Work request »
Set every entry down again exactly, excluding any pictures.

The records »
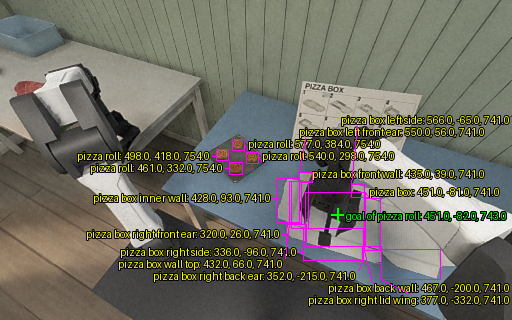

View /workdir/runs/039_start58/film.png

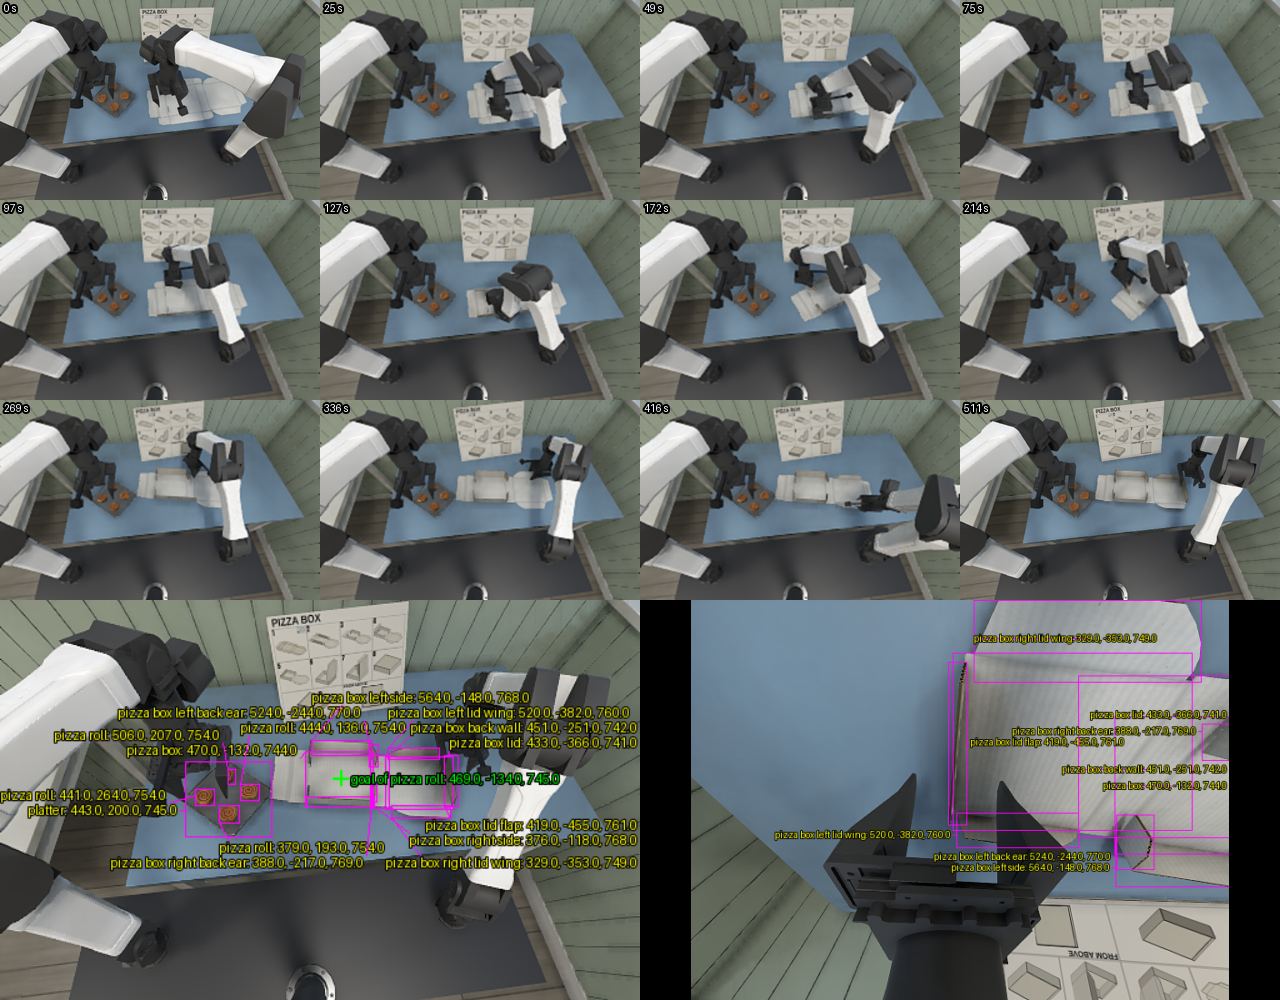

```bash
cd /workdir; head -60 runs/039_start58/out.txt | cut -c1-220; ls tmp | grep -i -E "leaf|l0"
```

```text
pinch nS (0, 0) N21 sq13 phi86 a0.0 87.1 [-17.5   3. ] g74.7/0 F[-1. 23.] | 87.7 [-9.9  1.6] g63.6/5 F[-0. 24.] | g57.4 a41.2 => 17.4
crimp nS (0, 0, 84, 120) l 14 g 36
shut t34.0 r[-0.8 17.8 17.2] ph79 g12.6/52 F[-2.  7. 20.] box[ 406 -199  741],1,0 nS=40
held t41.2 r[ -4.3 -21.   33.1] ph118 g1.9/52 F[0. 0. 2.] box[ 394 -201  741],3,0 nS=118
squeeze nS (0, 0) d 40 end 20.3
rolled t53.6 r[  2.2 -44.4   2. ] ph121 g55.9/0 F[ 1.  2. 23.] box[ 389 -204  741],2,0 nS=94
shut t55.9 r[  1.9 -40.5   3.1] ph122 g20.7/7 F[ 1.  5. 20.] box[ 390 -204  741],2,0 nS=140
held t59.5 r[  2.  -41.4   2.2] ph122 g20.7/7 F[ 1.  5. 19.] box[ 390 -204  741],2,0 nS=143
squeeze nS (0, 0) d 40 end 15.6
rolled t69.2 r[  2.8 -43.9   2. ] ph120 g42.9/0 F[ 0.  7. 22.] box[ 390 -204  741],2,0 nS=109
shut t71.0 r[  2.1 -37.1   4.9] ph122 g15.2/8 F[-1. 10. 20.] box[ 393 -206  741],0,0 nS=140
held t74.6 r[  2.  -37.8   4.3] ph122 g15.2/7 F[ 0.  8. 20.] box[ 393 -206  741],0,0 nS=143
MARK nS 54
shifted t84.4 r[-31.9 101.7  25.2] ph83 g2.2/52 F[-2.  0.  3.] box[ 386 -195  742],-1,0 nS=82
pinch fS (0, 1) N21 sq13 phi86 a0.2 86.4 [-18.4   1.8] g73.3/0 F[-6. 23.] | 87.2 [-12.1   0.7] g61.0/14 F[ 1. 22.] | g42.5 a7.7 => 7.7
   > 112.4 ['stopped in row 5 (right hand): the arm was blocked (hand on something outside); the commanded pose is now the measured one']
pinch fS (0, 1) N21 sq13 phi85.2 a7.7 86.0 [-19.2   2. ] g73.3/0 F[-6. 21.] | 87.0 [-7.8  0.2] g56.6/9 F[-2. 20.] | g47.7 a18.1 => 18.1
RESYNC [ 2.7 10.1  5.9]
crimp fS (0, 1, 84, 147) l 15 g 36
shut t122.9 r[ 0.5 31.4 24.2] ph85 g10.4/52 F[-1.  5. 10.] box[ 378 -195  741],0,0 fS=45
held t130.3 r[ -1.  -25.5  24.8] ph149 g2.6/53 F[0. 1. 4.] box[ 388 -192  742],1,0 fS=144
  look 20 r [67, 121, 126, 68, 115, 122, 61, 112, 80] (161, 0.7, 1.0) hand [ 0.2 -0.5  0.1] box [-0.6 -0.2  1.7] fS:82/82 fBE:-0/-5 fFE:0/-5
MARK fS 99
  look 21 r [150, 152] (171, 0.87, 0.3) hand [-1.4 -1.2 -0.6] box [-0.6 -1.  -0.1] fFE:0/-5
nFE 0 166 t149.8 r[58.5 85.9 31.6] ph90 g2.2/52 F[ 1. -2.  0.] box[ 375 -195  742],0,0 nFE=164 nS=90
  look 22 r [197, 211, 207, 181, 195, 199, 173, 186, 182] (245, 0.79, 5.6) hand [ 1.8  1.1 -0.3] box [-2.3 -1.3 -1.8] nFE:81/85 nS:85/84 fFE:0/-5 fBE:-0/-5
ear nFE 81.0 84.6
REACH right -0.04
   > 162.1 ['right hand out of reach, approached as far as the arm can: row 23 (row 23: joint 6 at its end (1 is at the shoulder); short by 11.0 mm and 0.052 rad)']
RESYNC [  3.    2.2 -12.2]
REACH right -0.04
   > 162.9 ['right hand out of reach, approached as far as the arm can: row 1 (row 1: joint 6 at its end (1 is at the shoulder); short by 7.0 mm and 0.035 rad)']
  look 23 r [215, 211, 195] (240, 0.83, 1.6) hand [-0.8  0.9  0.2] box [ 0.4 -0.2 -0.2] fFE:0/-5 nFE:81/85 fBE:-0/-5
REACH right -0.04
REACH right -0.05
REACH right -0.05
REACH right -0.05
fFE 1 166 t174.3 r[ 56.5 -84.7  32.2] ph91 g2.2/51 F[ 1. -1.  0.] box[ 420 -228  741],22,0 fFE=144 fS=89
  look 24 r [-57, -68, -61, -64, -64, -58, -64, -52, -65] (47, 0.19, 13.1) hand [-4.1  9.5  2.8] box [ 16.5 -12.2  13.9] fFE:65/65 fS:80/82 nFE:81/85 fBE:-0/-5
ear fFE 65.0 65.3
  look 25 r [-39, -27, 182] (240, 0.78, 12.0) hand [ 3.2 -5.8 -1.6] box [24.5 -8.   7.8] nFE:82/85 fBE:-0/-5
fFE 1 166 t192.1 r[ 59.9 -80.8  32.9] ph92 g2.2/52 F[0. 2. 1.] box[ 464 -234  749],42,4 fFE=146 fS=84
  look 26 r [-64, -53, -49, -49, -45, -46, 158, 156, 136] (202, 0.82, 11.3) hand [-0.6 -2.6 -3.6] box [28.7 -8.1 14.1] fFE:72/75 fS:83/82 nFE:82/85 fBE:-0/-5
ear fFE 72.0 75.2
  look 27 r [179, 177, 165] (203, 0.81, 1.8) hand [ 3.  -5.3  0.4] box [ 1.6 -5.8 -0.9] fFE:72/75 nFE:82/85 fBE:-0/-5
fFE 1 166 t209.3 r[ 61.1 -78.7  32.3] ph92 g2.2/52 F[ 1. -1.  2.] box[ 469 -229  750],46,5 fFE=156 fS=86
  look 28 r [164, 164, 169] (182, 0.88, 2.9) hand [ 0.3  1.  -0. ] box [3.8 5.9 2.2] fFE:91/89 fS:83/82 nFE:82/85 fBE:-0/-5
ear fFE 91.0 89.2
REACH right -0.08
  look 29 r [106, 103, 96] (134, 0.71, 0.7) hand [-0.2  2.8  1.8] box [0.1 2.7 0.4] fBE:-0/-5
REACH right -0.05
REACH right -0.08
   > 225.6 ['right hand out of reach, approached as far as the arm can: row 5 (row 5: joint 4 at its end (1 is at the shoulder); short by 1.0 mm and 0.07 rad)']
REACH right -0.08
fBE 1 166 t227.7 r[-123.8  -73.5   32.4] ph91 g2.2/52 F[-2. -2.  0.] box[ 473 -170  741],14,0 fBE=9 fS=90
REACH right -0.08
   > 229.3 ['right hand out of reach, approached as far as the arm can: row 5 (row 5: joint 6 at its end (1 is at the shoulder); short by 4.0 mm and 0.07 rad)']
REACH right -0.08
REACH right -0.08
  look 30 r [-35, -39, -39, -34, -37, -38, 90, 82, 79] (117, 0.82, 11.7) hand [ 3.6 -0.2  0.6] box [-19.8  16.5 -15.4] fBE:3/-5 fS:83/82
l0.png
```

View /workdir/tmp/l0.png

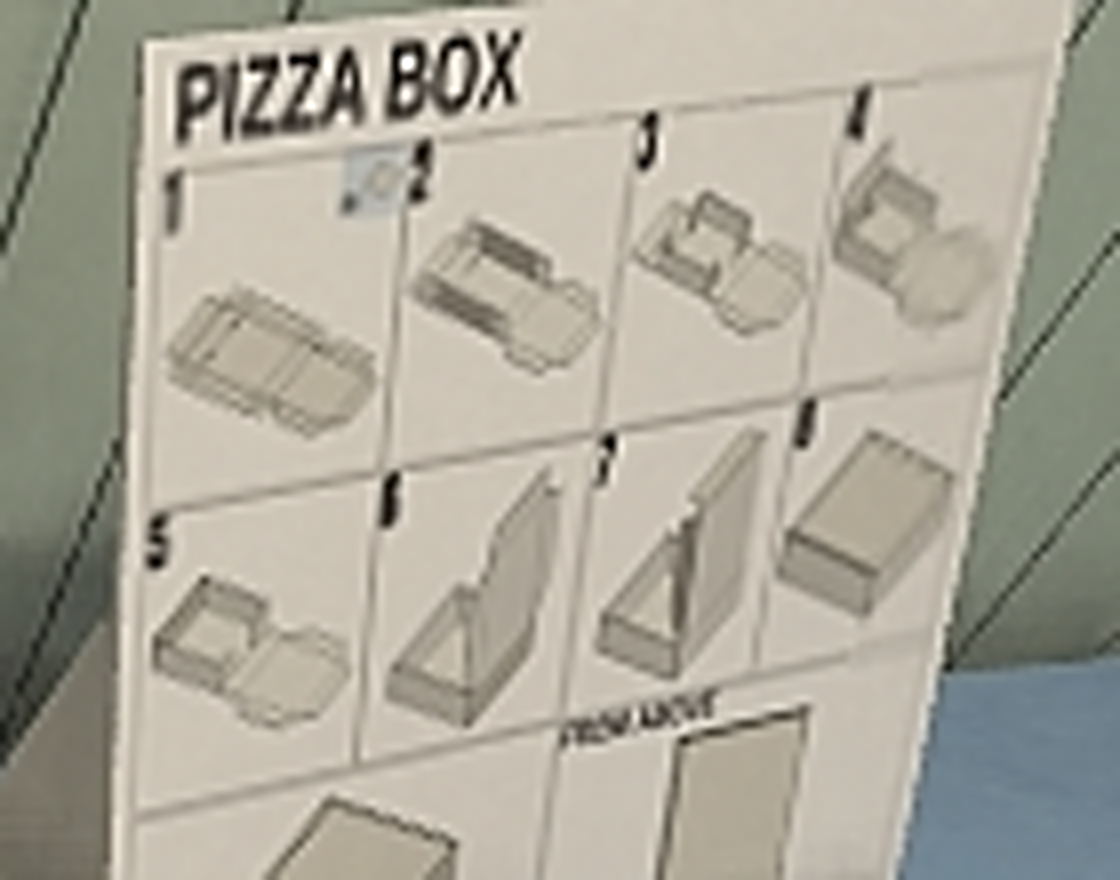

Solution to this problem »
View /workdir/runs/039_start58/film.png


```bash
cd /workdir; head -60 runs/039_start58/out.txt | cut -c1-220; ls tmp | grep -i -E "leaf|l0"
```

```text
pinch nS (0, 0) N21 sq13 phi86 a0.0 87.1 [-17.5   3. ] g74.7/0 F[-1. 23.] | 87.7 [-9.9  1.6] g63.6/5 F[-0. 24.] | g57.4 a41.2 => 17.4
crimp nS (0, 0, 84, 120) l 14 g 36
shut t34.0 r[-0.8 17.8 17.2] ph79 g12.6/52 F[-2.  7. 20.] box[ 406 -199  741],1,0 nS=40
held t41.2 r[ -4.3 -21.   33.1] ph118 g1.9/52 F[0. 0. 2.] box[ 394 -201  741],3,0 nS=118
squeeze nS (0, 0) d 40 end 20.3
rolled t53.6 r[  2.2 -44.4   2. ] ph121 g55.9/0 F[ 1.  2. 23.] box[ 389 -204  741],2,0 nS=94
shut t55.9 r[  1.9 -40.5   3.1] ph122 g20.7/7 F[ 1.  5. 20.] box[ 390 -204  741],2,0 nS=140
held t59.5 r[  2.  -41.4   2.2] ph122 g20.7/7 F[ 1.  5. 19.] box[ 390 -204  741],2,0 nS=143
squeeze nS (0, 0) d 40 end 15.6
rolled t69.2 r[  2.8 -43.9   2. ] ph120 g42.9/0 F[ 0.  7. 22.] box[ 390 -204  741],2,0 nS=109
shut t71.0 r[  2.1 -37.1   4.9] ph122 g15.2/8 F[-1. 10. 20.] box[ 393 -206  741],0,0 nS=140
held t74.6 r[  2.  -37.8   4.3] ph122 g15.2/7 F[ 0.  8. 20.] box[ 393 -206  741],0,0 nS=143
MARK nS 54
shifted t84.4 r[-31.9 101.7  25.2] ph83 g2.2/52 F[-2.  0.  3.] box[ 386 -195  742],-1,0 nS=82
pinch fS (0, 1) N21 sq13 phi86 a0.2 86.4 [-18.4   1.8] g73.3/0 F[-6. 23.] | 87.2 [-12.1   0.7] g61.0/14 F[ 1. 22.] | g42.5 a7.7 => 7.7
   > 112.4 ['stopped in row 5 (right hand): the arm was blocked (hand on something outside); the commanded pose is now the measured one']
pinch fS (0, 1) N21 sq13 phi85.2 a7.7 86.0 [-19.2   2. ] g73.3/0 F[-6. 21.] | 87.0 [-7.8  0.2] g56.6/9 F[-2. 20.] | g47.7 a18.1 => 18.1
RESYNC [ 2.7 10.1  5.9]
crimp fS (0, 1, 84, 147) l 15 g 36
shut t122.9 r[ 0.5 31.4 24.2] ph85 g10.4/52 F[-1.  5. 10.] box[ 378 -195  741],0,0 fS=45
held t130.3 r[ -1.  -25.5  24.8] ph149 g2.6/53 F[0. 1. 4.] box[ 388 -192  742],1,0 fS=144
  look 20 r [67, 121, 126, 68, 115, 122, 61, 112, 80] (161, 0.7, 1.0) hand [ 0.2 -0.5  0.1] box [-0.6 -0.2  1.7] fS:82/82 fBE:-0/-5 fFE:0/-5
MARK fS 99
  look 21 r [150, 152] (171, 0.87, 0.3) hand [-1.4 -1.2 -0.6] box [-0.6 -1.  -0.1] fFE:0/-5
nFE 0 166 t149.8 r[58.5 85.9 31.6] ph90 g2.2/52 F[ 1. -2.  0.] box[ 375 -195  742],0,0 nFE=164 nS=90
  look 22 r [197, 211, 207, 181, 195, 199, 173, 186, 182] (245, 0.79, 5.6) hand [ 1.8  1.1 -0.3] box [-2.3 -1.3 -1.8] nFE:81/85 nS:85/84 fFE:0/-5 fBE:-0/-5
ear nFE 81.0 84.6
REACH right -0.04
   > 162.1 ['right hand out of reach, approached as far as the arm can: row 23 (row 23: joint 6 at its end (1 is at the shoulder); short by 11.0 mm and 0.052 rad)']
RESYNC [  3.    2.2 -12.2]
REACH right -0.04
   > 162.9 ['right hand out of reach, approached as far as the arm can: row 1 (row 1: joint 6 at its end (1 is at the shoulder); short by 7.0 mm and 0.035 rad)']
  look 23 r [215, 211, 195] (240, 0.83, 1.6) hand [-0.8  0.9  0.2] box [ 0.4 -0.2 -0.2] fFE:0/-5 nFE:81/85 fBE:-0/-5
REACH right -0.04
REACH right -0.05
REACH right -0.05
REACH right -0.05
fFE 1 166 t174.3 r[ 56.5 -84.7  32.2] ph91 g2.2/51 F[ 1. -1.  0.] box[ 420 -228  741],22,0 fFE=144 fS=89
  look 24 r [-57, -68, -61, -64, -64, -58, -64, -52, -65] (47, 0.19, 13.1) hand [-4.1  9.5  2.8] box [ 16.5 -12.2  13.9] fFE:65/65 fS:80/82 nFE:81/85 fBE:-0/-5
ear fFE 65.0 65.3
  look 25 r [-39, -27, 182] (240, 0.78, 12.0) hand [ 3.2 -5.8 -1.6] box [24.5 -8.   7.8] nFE:82/85 fBE:-0/-5
fFE 1 166 t192.1 r[ 59.9 -80.8  32.9] ph92 g2.2/52 F[0. 2. 1.] box[ 464 -234  749],42,4 fFE=146 fS=84
  look 26 r [-64, -53, -49, -49, -45, -46, 158, 156, 136] (202, 0.82, 11.3) hand [-0.6 -2.6 -3.6] box [28.7 -8.1 14.1] fFE:72/75 fS:83/82 nFE:82/85 fBE:-0/-5
ear fFE 72.0 75.2
  look 27 r [179, 177, 165] (203, 0.81, 1.8) hand [ 3.  -5.3  0.4] box [ 1.6 -5.8 -0.9] fFE:72/75 nFE:82/85 fBE:-0/-5
fFE 1 166 t209.3 r[ 61.1 -78.7  32.3] ph92 g2.2/52 F[ 1. -1.  2.] box[ 469 -229  750],46,5 fFE=156 fS=86
  look 28 r [164, 164, 169] (182, 0.88, 2.9) hand [ 0.3  1.  -0. ] box [3.8 5.9 2.2] fFE:91/89 fS:83/82 nFE:82/85 fBE:-0/-5
ear fFE 91.0 89.2
REACH right -0.08
  look 29 r [106, 103, 96] (134, 0.71, 0.7) hand [-0.2  2.8  1.8] box [0.1 2.7 0.4] fBE:-0/-5
REACH right -0.05
REACH right -0.08
   > 225.6 ['right hand out of reach, approached as far as the arm can: row 5 (row 5: joint 4 at its end (1 is at the shoulder); short by 1.0 mm and 0.07 rad)']
REACH right -0.08
fBE 1 166 t227.7 r[-123.8  -73.5   32.4] ph91 g2.2/52 F[-2. -2.  0.] box[ 473 -170  741],14,0 fBE=9 fS=90
REACH right -0.08
   > 229.3 ['right hand out of reach, approached as far as the arm can: row 5 (row 5: joint 6 at its end (1 is at the shoulder); short by 4.0 mm and 0.07 rad)']
REACH right -0.08
REACH right -0.08
  look 30 r [-35, -39, -39, -34, -37, -38, 90, 82, 79] (117, 0.82, 11.7) hand [ 3.6 -0.2  0.6] box [-19.8  16.5 -15.4] fBE:3/-5 fS:83/82
l0.png
```

View /workdir/tmp/l0.png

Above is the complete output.